3. If your money tree suffers from excess direct sunlight or not enough light, the best thing for you to do is to move it someplace where it can still receive bright but indirect light, like in front of a glass window. 

4. Move your money tree plant inside a room with a steady temperature range of 65 degrees Fahrenheit to 80 degrees Fahrenheit.

During the winter, keep your plant inside to protect it from cold drafts and frost. Also, try as much as possible to keep it dry.
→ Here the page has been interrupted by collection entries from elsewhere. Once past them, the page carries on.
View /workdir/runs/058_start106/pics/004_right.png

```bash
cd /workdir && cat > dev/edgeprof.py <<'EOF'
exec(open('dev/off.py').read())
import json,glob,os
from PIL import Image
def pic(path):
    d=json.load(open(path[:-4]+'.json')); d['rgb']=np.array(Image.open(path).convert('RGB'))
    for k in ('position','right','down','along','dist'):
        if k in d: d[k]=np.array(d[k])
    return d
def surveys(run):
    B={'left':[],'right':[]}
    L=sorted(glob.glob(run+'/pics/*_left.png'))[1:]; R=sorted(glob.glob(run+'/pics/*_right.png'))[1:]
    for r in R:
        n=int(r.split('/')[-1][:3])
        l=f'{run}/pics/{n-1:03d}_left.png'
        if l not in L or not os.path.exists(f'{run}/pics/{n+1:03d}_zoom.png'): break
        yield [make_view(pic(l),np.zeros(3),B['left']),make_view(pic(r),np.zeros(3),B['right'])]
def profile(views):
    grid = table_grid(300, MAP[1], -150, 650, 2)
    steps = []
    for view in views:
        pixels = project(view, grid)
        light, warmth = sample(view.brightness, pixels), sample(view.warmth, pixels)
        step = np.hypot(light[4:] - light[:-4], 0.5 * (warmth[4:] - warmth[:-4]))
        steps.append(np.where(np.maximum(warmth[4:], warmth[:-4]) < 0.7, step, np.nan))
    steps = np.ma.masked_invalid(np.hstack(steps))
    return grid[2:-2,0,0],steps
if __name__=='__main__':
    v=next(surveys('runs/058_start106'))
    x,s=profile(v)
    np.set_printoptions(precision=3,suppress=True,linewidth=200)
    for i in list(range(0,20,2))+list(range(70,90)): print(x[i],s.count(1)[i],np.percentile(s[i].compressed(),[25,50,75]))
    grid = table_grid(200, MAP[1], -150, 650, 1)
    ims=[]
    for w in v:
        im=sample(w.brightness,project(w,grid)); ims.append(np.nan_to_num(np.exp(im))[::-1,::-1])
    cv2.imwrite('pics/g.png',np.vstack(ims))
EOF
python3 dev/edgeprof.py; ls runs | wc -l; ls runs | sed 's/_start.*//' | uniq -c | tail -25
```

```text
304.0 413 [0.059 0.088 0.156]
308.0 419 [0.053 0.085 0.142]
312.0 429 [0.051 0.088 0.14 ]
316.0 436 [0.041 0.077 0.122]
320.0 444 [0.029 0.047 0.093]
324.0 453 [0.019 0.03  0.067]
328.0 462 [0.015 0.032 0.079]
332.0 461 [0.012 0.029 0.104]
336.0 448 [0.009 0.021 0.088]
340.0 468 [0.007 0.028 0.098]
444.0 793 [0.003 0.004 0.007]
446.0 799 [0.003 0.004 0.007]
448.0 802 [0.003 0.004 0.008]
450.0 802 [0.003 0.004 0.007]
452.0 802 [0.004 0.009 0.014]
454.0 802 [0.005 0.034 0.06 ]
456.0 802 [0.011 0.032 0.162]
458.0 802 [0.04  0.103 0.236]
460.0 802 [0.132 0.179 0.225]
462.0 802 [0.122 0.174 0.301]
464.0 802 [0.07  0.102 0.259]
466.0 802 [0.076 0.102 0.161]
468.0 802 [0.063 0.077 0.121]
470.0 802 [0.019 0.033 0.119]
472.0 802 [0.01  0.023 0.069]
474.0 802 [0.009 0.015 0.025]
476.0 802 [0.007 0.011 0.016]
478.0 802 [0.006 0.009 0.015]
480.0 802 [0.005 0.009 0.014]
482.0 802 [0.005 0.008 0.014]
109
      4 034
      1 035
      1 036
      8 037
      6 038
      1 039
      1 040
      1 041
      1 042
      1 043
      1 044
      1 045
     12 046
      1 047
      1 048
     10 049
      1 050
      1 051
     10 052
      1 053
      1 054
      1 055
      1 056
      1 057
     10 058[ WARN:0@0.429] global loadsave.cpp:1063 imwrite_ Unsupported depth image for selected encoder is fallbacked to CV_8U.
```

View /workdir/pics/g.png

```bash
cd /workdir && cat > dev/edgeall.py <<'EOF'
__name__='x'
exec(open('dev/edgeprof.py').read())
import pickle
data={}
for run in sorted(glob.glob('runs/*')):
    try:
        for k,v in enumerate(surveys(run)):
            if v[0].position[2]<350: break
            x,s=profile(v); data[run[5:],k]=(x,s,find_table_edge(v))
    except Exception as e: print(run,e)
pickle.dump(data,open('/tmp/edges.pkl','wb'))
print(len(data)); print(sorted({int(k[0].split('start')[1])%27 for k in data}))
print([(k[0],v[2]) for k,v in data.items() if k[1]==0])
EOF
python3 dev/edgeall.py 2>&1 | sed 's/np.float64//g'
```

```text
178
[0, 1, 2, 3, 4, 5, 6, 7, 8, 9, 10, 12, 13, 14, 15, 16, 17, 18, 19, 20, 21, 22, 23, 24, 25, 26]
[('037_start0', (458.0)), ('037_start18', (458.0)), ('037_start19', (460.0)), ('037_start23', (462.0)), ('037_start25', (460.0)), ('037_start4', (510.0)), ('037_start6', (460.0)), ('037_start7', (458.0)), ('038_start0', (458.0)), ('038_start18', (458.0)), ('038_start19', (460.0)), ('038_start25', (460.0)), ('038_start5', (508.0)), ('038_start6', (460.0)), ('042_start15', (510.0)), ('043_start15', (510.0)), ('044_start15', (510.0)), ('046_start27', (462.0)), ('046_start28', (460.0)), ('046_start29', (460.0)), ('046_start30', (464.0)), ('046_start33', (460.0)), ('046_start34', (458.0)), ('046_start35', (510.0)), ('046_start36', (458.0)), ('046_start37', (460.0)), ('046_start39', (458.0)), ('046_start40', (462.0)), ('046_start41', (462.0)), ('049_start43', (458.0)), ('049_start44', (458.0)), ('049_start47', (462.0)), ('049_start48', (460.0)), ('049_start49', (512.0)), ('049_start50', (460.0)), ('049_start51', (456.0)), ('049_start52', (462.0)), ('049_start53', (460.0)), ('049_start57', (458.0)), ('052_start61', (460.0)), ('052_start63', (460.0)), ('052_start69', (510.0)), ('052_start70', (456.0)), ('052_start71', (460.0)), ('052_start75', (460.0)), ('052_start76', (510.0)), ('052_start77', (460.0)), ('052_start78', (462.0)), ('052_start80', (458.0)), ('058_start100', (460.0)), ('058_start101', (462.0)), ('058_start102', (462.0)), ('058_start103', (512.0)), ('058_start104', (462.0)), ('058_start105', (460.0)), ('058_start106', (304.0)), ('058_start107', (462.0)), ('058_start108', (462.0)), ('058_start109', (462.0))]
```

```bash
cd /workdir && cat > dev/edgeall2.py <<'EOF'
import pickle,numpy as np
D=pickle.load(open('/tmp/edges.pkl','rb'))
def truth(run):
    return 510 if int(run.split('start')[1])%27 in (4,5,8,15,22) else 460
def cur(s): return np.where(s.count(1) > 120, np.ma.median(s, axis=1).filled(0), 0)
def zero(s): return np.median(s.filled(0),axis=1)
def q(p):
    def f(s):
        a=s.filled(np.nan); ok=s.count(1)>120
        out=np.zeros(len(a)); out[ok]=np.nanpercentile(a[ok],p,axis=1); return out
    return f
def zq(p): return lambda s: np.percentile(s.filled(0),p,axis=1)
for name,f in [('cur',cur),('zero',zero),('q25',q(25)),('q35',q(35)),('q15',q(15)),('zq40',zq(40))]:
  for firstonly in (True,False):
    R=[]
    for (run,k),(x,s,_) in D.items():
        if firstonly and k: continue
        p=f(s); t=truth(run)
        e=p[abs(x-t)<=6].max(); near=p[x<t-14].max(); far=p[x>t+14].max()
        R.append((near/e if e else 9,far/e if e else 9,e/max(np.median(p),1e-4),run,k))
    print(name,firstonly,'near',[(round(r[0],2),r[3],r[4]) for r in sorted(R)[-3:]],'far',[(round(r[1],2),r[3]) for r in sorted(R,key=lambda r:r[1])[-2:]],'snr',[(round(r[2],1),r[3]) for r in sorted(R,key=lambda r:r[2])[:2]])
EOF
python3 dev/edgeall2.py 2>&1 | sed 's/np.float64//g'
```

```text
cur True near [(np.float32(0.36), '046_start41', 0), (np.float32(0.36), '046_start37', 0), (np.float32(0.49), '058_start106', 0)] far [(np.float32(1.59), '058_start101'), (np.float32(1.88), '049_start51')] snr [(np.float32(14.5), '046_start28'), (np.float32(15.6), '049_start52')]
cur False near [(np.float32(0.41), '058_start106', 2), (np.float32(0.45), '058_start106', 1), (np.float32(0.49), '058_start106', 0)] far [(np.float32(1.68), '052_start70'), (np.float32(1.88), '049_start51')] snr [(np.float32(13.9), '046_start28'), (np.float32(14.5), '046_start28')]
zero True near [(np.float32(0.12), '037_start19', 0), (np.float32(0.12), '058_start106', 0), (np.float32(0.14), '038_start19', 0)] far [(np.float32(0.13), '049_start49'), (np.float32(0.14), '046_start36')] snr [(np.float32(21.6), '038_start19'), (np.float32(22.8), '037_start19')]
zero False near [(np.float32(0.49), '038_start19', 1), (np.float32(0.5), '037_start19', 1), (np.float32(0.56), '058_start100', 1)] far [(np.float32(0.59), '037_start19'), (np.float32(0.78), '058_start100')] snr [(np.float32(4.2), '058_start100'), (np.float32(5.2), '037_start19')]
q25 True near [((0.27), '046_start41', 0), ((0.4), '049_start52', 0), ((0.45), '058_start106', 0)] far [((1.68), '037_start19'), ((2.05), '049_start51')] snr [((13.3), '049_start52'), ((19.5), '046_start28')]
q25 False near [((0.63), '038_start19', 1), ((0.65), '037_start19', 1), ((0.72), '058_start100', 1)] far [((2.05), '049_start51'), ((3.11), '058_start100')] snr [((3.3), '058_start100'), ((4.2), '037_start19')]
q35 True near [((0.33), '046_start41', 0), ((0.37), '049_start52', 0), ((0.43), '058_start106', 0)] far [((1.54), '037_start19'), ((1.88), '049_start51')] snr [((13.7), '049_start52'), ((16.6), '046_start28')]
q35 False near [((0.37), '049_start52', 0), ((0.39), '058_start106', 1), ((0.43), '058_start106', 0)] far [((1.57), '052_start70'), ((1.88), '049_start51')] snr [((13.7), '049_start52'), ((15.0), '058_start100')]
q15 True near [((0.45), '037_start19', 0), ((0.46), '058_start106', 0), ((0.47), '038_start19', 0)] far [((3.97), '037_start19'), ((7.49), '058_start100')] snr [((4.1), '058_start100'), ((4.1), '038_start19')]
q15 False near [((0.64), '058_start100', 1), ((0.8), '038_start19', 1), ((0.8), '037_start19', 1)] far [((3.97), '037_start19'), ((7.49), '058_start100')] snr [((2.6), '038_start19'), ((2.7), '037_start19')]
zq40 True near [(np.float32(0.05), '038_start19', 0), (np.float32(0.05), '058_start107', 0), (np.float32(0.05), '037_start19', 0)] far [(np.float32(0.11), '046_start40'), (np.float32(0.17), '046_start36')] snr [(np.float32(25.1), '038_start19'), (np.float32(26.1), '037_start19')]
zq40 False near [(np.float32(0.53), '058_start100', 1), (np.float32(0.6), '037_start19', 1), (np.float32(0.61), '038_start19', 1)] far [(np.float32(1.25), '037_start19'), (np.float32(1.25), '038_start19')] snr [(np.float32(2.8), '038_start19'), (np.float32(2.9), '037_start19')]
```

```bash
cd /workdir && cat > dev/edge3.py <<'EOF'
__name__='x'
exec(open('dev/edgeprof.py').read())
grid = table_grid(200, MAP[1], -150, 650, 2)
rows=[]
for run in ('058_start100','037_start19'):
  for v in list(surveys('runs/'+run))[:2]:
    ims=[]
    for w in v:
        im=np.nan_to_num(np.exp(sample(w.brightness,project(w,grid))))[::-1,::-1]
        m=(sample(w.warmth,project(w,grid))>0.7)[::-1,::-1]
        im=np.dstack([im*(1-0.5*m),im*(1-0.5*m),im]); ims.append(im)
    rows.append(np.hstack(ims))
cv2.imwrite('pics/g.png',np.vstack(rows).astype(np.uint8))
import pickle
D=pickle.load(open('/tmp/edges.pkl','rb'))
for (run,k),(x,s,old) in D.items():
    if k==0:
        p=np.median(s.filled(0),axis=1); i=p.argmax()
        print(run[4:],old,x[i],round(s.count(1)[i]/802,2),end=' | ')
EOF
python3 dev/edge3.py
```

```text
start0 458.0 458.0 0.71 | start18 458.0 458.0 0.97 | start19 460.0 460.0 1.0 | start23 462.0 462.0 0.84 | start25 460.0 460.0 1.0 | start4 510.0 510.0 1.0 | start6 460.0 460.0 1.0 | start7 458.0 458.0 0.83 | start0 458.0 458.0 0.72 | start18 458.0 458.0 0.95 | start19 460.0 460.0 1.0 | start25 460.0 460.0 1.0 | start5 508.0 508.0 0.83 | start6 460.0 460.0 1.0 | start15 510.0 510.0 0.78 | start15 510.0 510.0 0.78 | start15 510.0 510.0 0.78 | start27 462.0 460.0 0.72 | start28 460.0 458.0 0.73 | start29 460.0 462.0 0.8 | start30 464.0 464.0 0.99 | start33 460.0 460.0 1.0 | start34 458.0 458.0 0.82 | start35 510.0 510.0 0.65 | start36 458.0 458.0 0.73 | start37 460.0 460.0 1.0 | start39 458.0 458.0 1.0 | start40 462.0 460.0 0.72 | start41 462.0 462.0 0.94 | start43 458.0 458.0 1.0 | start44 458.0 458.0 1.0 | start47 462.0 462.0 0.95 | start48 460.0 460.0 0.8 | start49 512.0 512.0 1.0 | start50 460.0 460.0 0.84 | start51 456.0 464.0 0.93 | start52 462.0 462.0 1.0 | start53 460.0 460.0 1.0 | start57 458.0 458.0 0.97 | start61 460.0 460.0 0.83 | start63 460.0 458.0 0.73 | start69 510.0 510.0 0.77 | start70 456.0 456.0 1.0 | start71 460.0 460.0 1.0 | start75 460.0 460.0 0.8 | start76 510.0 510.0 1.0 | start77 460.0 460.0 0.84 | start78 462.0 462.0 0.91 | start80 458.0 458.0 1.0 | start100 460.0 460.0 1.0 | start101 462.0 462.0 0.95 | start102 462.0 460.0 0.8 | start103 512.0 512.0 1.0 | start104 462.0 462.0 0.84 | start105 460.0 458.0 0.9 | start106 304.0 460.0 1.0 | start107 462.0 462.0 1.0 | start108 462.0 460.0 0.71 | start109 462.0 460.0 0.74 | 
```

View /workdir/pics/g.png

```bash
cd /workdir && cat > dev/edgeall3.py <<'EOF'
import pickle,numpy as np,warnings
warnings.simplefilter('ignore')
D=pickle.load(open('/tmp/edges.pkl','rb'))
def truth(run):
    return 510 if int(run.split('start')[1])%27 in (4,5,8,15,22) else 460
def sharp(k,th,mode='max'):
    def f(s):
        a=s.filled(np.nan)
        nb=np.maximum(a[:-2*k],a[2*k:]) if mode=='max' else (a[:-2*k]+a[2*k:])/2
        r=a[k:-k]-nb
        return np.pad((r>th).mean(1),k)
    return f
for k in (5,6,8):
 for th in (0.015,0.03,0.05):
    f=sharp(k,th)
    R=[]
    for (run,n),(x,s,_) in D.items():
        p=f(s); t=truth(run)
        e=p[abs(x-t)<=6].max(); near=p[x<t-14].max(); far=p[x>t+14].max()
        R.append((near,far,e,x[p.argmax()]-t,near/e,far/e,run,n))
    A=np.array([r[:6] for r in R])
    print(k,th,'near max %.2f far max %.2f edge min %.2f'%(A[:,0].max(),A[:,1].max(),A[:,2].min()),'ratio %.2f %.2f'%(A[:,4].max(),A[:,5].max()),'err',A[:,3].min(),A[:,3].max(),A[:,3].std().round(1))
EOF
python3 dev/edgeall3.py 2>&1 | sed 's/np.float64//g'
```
Watering your plant during the winter may cause the roots to freeze.

Keep your money tree plant away from scorching places like the fireplace, furnaces, and air vents.

5. When applying fertilizer to your plant, always follow the directions and resist adding a little more. 

It is preferable to use a liquid fertilizer. Always seek more information on how to fertilize your money tree plant. 

6. If you have a pest-infested money tree plant, you can use a cotton ball to apply alcohol to all the affected areas or use a pesticide safe enough for your plant.

How to Care for Your Money Tree

While it’s great that your plant is now on its recovery journey, it is also nice to know how to keep it healthy so it doesn’t relapse. 

  • Supply your plant with indirect bright light. You can rotate it regularly to achieve an even light distribution.
  • Keep your plant in a rich potting mix with good drainage, and make sure your pit has holes at its bottom to prevent water retention.
  • Keep your plant in the ideal temperature range of 65 to 80 degrees Fahrenheit. 
  • Prune any dead, dying, or damaged leaf, stem, trunk, or root to keep your plant healthy. 
  • Fertilize your money tree plant twice a year and repot every year or two in a larger pot to encourage growth.

If your money tree plant is dropping leaves, it is best to take action immediately. Find out the underlying cause and a solution; hopefully, the list above will be helpful to you in that regard.

Finally, be patient. Money trees are known to be resilient, so your plant has a good chance of survival. Just give it time, and you will see it thrive again.